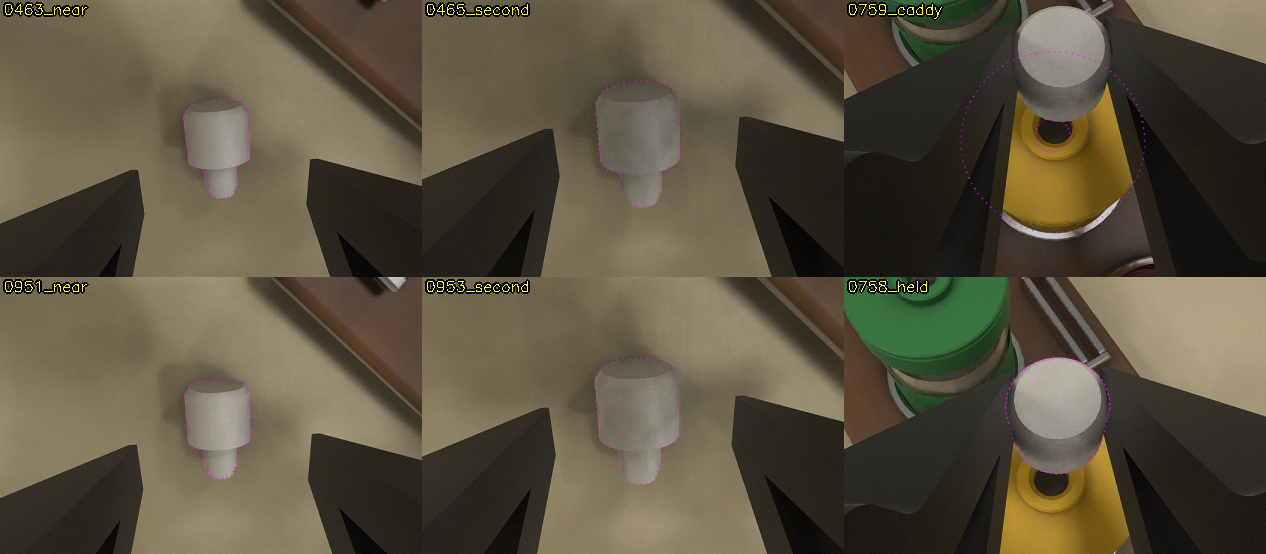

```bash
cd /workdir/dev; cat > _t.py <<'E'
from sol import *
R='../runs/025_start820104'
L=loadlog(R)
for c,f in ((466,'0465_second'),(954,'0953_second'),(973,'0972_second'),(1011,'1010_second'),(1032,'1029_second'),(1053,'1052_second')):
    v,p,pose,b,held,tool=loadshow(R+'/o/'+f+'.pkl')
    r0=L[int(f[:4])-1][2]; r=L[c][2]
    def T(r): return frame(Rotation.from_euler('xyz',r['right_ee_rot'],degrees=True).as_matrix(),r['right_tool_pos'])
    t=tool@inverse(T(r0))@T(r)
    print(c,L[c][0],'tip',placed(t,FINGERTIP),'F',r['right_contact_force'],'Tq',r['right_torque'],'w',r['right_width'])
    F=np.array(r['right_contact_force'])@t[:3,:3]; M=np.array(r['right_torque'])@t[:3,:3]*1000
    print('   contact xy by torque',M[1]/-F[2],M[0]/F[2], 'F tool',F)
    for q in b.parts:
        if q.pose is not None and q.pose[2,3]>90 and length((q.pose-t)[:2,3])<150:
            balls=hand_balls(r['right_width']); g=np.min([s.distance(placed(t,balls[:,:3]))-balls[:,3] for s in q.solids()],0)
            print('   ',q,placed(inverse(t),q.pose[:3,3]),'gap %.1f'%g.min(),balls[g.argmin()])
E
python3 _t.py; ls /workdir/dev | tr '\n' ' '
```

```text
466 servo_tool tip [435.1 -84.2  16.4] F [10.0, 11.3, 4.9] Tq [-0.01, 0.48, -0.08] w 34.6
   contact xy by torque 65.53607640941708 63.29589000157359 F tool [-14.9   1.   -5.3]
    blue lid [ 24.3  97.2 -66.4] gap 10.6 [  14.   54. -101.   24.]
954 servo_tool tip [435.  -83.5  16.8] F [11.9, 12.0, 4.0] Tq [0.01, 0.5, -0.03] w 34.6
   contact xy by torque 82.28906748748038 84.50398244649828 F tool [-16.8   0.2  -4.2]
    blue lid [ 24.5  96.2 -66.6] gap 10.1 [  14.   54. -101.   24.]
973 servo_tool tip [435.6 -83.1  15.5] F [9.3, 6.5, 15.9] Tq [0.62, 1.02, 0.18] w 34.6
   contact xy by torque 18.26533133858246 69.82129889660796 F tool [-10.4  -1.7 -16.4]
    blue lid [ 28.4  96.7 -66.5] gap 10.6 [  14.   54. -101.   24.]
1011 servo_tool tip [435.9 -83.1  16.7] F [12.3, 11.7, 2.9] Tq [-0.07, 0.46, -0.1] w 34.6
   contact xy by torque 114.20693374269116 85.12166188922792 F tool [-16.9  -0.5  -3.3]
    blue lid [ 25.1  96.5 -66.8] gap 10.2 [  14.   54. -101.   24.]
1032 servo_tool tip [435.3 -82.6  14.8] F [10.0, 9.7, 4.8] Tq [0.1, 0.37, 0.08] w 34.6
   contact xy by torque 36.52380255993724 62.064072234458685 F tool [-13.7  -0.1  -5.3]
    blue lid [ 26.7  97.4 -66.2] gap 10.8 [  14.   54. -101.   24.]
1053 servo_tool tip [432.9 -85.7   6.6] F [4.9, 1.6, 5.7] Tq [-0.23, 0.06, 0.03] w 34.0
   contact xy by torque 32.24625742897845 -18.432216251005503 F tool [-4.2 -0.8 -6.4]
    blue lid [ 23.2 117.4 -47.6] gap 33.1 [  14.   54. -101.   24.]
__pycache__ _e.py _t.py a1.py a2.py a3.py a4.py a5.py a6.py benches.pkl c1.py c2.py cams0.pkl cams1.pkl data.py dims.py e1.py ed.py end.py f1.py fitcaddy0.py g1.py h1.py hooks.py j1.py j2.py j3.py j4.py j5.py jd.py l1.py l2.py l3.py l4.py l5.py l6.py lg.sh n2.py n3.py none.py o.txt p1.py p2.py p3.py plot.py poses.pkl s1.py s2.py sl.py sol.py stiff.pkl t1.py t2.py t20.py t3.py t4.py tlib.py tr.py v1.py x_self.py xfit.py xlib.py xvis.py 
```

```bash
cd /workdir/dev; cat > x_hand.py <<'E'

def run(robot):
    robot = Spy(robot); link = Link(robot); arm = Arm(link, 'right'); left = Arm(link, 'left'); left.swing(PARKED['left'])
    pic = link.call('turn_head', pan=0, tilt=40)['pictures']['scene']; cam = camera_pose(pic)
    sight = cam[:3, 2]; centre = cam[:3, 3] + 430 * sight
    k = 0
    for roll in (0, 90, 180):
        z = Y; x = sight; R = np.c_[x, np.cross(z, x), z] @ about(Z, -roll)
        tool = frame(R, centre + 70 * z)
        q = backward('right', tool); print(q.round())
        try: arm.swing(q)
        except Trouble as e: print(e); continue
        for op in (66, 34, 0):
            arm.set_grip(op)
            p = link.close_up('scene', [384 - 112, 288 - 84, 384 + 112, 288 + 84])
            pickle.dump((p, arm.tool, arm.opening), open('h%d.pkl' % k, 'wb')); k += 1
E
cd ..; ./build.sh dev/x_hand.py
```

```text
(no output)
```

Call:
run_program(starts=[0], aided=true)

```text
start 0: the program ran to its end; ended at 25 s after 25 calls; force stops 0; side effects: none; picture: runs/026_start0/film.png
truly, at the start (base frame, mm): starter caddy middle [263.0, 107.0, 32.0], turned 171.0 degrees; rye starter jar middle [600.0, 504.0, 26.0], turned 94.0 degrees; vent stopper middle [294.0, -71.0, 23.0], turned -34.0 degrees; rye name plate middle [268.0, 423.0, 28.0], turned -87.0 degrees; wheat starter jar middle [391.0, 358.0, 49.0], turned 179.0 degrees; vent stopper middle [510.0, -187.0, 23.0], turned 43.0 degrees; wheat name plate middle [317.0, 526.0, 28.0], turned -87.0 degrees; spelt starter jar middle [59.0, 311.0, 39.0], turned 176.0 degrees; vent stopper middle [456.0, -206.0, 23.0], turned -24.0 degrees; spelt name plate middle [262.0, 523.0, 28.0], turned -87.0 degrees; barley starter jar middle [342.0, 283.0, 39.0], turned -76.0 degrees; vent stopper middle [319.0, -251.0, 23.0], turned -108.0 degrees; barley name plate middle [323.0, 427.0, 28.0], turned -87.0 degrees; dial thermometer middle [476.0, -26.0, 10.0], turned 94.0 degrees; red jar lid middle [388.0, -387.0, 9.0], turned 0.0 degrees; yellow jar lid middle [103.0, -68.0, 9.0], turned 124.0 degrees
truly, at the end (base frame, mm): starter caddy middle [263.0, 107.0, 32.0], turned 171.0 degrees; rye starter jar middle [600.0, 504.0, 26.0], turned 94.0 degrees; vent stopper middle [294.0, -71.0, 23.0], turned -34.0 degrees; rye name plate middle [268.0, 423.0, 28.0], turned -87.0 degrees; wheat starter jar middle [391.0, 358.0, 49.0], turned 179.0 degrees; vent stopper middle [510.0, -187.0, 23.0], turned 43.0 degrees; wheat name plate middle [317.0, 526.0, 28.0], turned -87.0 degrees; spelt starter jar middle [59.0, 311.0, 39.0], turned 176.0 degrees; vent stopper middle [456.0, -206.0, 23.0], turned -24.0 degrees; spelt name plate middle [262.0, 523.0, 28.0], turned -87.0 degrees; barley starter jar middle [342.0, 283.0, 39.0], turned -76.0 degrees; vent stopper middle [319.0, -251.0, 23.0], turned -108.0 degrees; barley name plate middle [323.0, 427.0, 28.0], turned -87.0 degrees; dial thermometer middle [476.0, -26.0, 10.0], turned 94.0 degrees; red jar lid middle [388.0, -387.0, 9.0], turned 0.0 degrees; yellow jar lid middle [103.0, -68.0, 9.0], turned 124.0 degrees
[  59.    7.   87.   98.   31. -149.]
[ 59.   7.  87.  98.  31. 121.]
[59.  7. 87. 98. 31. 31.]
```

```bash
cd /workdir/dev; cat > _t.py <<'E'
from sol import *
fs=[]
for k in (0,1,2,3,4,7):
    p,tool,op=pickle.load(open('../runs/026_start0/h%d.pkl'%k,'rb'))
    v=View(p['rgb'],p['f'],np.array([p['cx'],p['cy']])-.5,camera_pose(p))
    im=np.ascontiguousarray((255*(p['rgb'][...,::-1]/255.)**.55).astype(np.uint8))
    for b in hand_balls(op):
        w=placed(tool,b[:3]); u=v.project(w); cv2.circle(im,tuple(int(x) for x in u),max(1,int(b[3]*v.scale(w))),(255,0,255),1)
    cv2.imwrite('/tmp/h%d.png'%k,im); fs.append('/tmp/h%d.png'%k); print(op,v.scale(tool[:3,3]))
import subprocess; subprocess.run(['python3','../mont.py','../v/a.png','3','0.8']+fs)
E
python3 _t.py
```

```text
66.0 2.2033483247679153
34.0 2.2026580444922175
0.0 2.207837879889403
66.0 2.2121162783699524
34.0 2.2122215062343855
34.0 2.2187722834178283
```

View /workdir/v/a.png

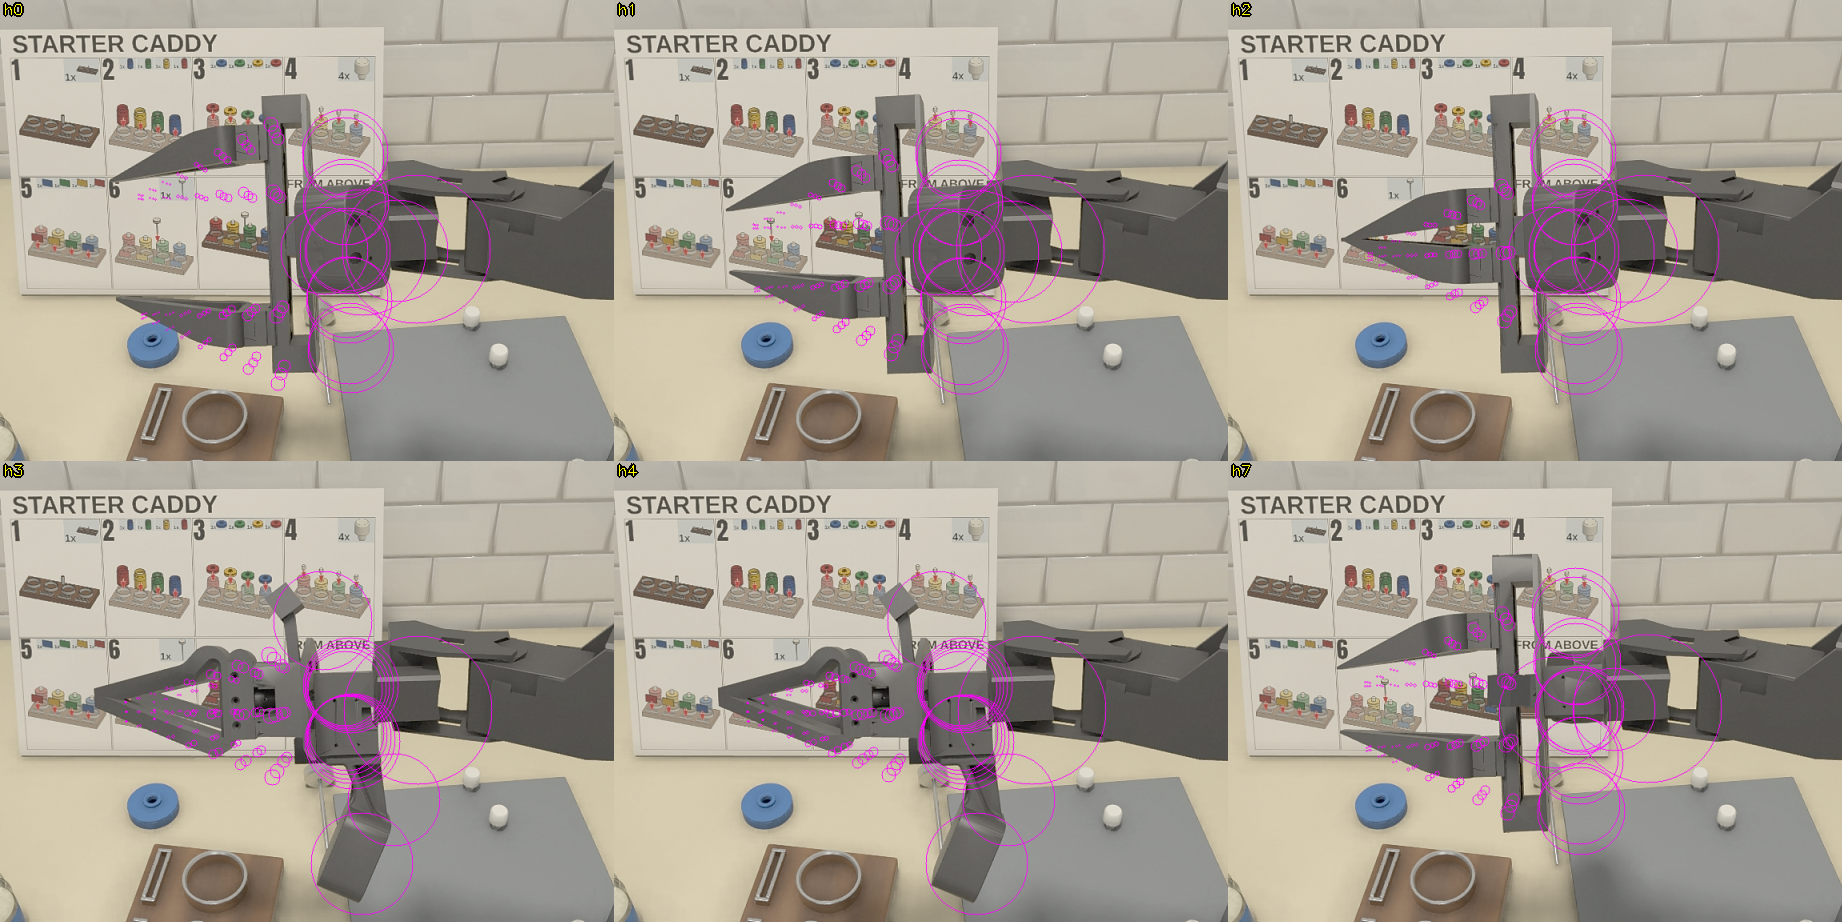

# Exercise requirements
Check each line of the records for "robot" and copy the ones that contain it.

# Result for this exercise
def run(robot):
    robot = Spy(robot); link = Link(robot); arm = Arm(link, 'right'); left = Arm(link, 'left'); left.swing(PARKED['left'])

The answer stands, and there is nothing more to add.